Small town girl Jesse (Elle Fanning) is a 19 (*cough* 16) year old who has big dreams. She knows all too well that her only ‘gift’ is her natural beauty so she pursues a career as a model by running to, where else, LA. Jesse gets a contract, much to the dismay of older models Sarah (Abbey Lee) and Gigi (Bella Heathcote). Makeup artist Ruby (Jena Malone) and budding photographer Dean (Karl Glusman) develop a fascination for Jesse but watch as her narcissism grows and grows. What goes up must come down.

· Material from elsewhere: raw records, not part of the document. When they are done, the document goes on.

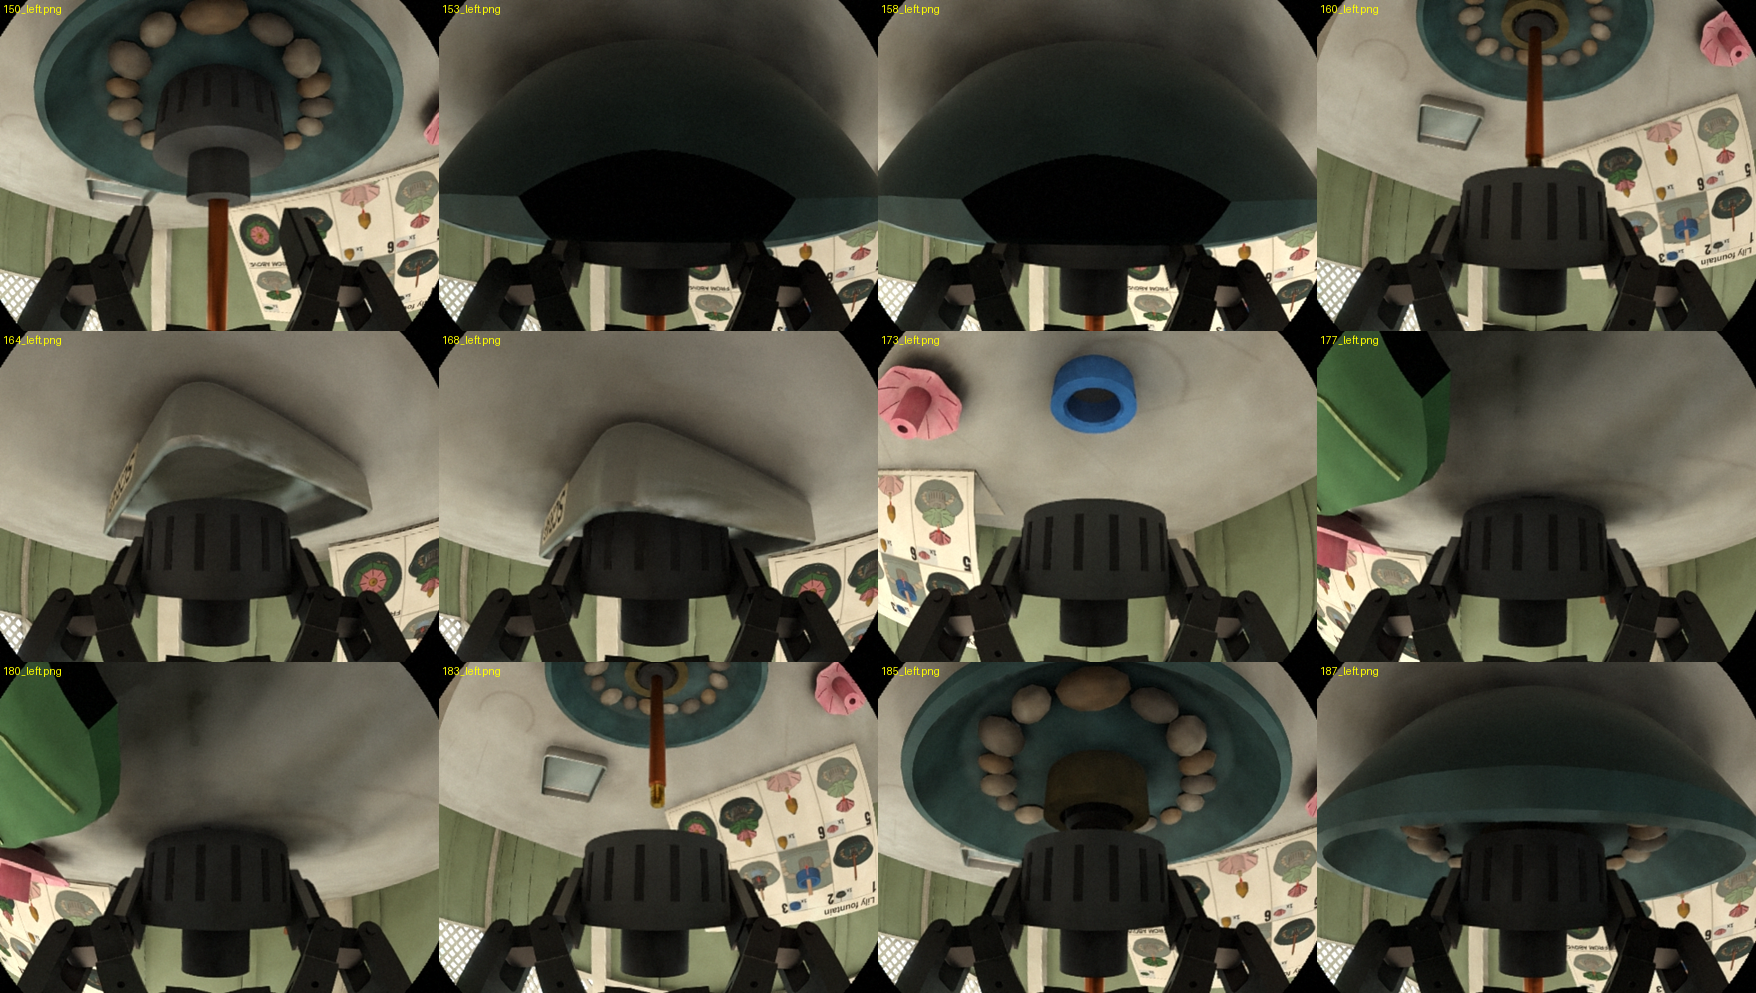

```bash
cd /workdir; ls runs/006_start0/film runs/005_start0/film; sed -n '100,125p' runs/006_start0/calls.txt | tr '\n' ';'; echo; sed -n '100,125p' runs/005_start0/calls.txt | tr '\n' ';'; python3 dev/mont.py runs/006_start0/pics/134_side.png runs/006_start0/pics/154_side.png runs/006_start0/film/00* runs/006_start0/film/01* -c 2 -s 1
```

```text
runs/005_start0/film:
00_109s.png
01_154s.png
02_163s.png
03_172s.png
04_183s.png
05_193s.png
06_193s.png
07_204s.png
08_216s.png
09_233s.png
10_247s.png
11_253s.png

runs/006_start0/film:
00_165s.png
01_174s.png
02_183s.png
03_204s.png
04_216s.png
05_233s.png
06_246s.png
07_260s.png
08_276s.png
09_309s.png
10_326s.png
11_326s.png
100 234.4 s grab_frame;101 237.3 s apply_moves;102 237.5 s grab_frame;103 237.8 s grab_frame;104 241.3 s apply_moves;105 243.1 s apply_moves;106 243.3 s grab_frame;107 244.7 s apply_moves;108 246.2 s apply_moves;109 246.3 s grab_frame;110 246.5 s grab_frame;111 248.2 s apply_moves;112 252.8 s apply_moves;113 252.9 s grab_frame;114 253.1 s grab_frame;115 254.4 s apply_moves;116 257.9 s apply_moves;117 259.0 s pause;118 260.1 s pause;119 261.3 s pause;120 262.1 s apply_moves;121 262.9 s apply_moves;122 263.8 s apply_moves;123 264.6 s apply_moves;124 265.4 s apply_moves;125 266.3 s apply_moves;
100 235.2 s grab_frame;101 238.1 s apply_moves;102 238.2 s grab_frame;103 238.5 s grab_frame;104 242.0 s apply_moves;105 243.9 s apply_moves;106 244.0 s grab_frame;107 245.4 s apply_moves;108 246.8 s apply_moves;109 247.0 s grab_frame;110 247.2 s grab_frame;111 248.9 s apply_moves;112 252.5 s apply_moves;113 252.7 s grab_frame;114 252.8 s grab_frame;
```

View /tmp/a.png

The key to unlocking The Neon Demon is the Male Gaze. There’s long, drawn out shots. Perverse slow motion. Men stalk, observe and invade Jesse’s dreams. This film is all about fetishism, of both beauty and women, and as such is a wonderful visual critique of modern society. Even women will kill for her looks – a phrase taken all too literally. Whilst a visual pun on ‘consumerism’ is the main punchline, there’s infinite more interpretations: witchcraft, sexual desire, doppelgangers – the whole gothic spectrum.
With this in mind, don’t take the title at face value. The Neon Demon is a loose reference to how Jesse stands out and becomes twisted by her own beauty – a very Lacanian proposition. There is no literal demon running havoc (sadly). However, Refn could have shaved half an hour easily with consistent pacing. The emphasis on beauty would have been lost but engaging, disturbing dialogue could have opened a new branch to the ‘sexual predator’ symbolism.

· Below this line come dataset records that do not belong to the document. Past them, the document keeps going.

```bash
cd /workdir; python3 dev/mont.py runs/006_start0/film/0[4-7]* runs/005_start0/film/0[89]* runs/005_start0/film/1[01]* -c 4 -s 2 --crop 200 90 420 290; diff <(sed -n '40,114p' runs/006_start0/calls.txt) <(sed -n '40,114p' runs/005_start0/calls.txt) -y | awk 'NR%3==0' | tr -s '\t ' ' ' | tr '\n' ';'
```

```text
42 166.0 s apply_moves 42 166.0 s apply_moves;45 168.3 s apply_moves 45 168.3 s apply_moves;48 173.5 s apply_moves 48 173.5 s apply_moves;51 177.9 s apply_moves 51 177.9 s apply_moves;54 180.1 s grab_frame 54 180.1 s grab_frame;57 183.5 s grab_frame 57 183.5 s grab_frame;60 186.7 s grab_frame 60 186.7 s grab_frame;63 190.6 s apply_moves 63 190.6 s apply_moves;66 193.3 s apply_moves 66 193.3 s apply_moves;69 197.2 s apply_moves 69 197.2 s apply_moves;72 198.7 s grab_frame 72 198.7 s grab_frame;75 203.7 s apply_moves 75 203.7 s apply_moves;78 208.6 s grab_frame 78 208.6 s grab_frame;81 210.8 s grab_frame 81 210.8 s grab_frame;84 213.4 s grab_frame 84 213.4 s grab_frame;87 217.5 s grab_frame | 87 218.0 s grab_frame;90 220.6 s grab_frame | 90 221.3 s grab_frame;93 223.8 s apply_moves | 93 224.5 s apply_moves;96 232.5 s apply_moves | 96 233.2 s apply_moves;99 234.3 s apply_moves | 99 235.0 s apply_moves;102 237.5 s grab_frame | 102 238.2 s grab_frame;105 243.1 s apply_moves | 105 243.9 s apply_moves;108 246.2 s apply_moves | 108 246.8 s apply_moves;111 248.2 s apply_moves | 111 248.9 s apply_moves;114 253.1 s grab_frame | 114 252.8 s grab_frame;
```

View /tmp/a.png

Leading lady Fanning has maturity beyond her youthful years. Her composure to develop two distinct personalities – egotistical monster versus naïve country girl – is a triumph considering the lack of speech. Glusman’s Dean… what to do with good ol’ Dean. The love interest is purely there as a marker, an anchor to reality. Whilst it’s cute at first, and gives Jesse a human touch, his “you’ve changed” rant is all too clichéd. Thankfully other minor roles filled by the likes of Keanu Reeves (as motel manager Hank) aren’t so mainstream. Their robotic nature conjures feelings of perpetual monstrosity in this consumerist world – bleak would be an understatement.
A contemporary update of 80s club music was a baffling score. Early club scene aside, it is not in keeping with what you see onscreen. The conflict is jarring, but not a death knell.
This is a film that demands repeated viewing. Even with limited dialogue, there’s so much to absorb in each shot. Few will be bothered with Refn’s latest, but film nerds will be in heaven. A technically gifted horror from the heir to the Lynchian throne.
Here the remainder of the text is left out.